Uncertain of how to avoid the impact that such a disaster would make on their delicate shoes and dresses, they are soon met by the figure of the dashing, eligible dairy farmer, Angel Clare, walking along the road toward them in his trusty gumboots. He offers to carry each of the girls across the puddle in order that they can make it to church unsoiled and on time.

As Angel lifts each of them into his arms, they are forced to confront, in his body language and attitude, the feasibility of their hopes for his attention. Tess is last, and Hardy guides us through the glorious convolutions of their thoughts as he holds her close.

Turning forty has all kinds of effects for different people, but for me, I think one of the most pronounced was that I realised I was on a continuum of change. As a young person, I assumed that my own experience of something like sex, or cultural attitudes to sex, were a kind of ground zero, or natural condition.

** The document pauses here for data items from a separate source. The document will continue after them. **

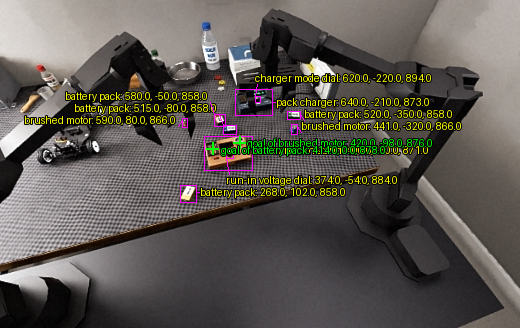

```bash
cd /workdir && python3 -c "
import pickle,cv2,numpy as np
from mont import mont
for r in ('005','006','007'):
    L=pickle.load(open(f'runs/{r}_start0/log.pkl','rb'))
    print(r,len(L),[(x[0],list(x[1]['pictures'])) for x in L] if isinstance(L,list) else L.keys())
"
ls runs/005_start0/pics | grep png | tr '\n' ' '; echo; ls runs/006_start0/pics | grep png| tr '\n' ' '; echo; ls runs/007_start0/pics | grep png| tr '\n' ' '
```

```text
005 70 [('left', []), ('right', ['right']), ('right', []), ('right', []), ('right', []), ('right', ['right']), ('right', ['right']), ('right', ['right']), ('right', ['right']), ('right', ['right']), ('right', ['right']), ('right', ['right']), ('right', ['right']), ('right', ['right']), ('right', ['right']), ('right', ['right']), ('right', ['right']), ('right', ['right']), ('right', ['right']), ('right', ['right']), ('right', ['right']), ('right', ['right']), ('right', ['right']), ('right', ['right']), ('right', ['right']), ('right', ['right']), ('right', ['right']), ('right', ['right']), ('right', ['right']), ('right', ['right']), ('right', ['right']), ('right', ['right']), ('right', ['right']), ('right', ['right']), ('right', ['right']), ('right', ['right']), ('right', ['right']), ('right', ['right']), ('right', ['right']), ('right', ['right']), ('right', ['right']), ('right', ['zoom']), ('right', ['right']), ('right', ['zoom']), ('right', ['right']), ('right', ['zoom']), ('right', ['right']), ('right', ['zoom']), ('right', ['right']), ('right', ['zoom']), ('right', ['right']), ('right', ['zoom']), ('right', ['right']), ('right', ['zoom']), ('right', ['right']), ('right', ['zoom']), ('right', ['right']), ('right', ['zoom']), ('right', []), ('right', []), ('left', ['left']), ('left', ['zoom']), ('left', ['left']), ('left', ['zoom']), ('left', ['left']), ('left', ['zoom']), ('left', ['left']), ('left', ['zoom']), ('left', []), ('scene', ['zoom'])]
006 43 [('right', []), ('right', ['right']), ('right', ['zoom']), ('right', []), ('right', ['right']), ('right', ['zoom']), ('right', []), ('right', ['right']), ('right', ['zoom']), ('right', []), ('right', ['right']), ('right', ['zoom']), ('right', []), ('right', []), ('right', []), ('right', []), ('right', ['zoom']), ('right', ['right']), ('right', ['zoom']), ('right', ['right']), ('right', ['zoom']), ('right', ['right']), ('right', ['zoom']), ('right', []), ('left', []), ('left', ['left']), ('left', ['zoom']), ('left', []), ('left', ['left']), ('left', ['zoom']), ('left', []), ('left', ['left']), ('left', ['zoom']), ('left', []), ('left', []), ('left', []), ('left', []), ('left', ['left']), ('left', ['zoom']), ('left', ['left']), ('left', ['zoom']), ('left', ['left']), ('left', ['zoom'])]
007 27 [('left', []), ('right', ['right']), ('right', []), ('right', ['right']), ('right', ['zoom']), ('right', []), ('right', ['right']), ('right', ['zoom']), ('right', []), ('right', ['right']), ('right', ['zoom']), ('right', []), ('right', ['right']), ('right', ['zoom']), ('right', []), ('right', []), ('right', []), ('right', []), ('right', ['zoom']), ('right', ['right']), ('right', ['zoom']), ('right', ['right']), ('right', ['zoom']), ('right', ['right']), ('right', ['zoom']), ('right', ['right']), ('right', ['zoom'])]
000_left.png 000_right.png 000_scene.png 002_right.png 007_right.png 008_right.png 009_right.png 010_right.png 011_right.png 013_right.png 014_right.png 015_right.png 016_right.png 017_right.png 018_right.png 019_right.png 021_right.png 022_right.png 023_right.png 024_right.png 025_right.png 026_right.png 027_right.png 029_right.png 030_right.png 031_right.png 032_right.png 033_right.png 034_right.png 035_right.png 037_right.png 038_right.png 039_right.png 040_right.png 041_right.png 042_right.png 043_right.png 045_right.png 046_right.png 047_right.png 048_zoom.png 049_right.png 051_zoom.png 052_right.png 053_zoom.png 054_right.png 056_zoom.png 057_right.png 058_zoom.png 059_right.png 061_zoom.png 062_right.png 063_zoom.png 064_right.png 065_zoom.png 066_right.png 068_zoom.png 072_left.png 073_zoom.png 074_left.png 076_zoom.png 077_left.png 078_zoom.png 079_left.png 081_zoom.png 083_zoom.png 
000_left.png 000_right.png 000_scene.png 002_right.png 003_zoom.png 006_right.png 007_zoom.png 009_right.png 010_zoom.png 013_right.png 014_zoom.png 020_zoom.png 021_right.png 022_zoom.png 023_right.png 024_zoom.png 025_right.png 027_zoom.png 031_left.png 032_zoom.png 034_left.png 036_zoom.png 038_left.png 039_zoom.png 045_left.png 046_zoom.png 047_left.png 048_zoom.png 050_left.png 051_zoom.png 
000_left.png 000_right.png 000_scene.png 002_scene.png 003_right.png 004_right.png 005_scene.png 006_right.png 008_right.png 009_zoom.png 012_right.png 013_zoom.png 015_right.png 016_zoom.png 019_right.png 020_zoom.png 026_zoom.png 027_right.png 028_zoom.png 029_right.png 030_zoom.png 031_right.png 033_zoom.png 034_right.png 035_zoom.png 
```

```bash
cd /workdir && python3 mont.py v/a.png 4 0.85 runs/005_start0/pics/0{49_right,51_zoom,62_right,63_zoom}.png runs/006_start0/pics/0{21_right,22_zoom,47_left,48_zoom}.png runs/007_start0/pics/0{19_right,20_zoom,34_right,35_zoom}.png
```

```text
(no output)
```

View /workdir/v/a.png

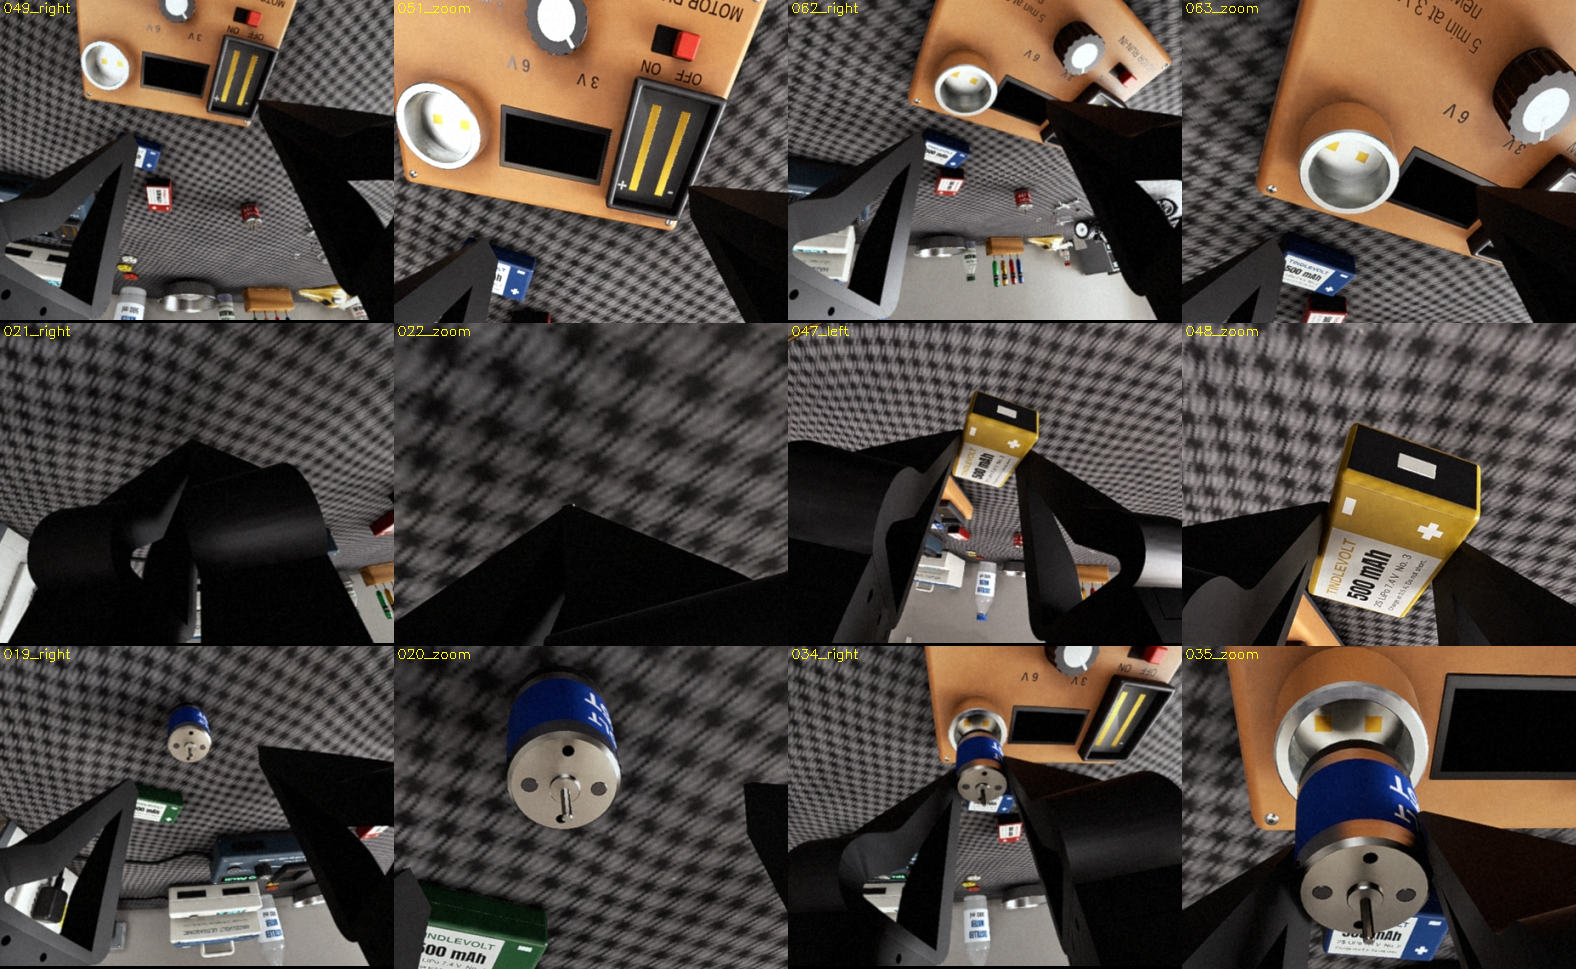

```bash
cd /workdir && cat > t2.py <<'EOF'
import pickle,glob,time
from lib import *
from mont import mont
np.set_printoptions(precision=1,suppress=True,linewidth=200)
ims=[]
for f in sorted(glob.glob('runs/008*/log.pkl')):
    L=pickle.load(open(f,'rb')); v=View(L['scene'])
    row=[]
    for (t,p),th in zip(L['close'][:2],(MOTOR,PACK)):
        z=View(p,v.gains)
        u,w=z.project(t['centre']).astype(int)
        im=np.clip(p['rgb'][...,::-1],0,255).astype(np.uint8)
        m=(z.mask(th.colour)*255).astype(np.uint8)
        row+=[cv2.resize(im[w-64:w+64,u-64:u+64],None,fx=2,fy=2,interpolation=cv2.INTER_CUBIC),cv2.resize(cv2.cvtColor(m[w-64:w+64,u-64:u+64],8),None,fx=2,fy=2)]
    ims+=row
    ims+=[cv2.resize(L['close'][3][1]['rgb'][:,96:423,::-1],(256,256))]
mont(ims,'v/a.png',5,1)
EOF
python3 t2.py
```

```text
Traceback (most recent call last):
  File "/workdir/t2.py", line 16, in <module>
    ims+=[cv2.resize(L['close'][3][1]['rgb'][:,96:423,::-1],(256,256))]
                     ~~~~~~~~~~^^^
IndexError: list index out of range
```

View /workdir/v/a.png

As time has passed and sexual mores have been challenged, maybe most of all by the evolution of technology, attitudes to sex, love and beauty have changed, and some political forces have worked pretty hard to sever what were once considered the essential relationships between them.

Sex has never been so accessible as now, courtesy of the smartphone and the dating app. In the same way, anyone who can access the internet can see more breasts in an hour than Ambrosio could have hallucinated over the course of a lifetime.

Whether that’s a moral issue is beyond the scope of this blog to contemplate. However, I wish that every breast exerted such mythological power. And if the act of sex itself is less impactful than being carried across a muddy puddle in the arms of a dashing dairy farmer, my guess is that you’re doing it wrong.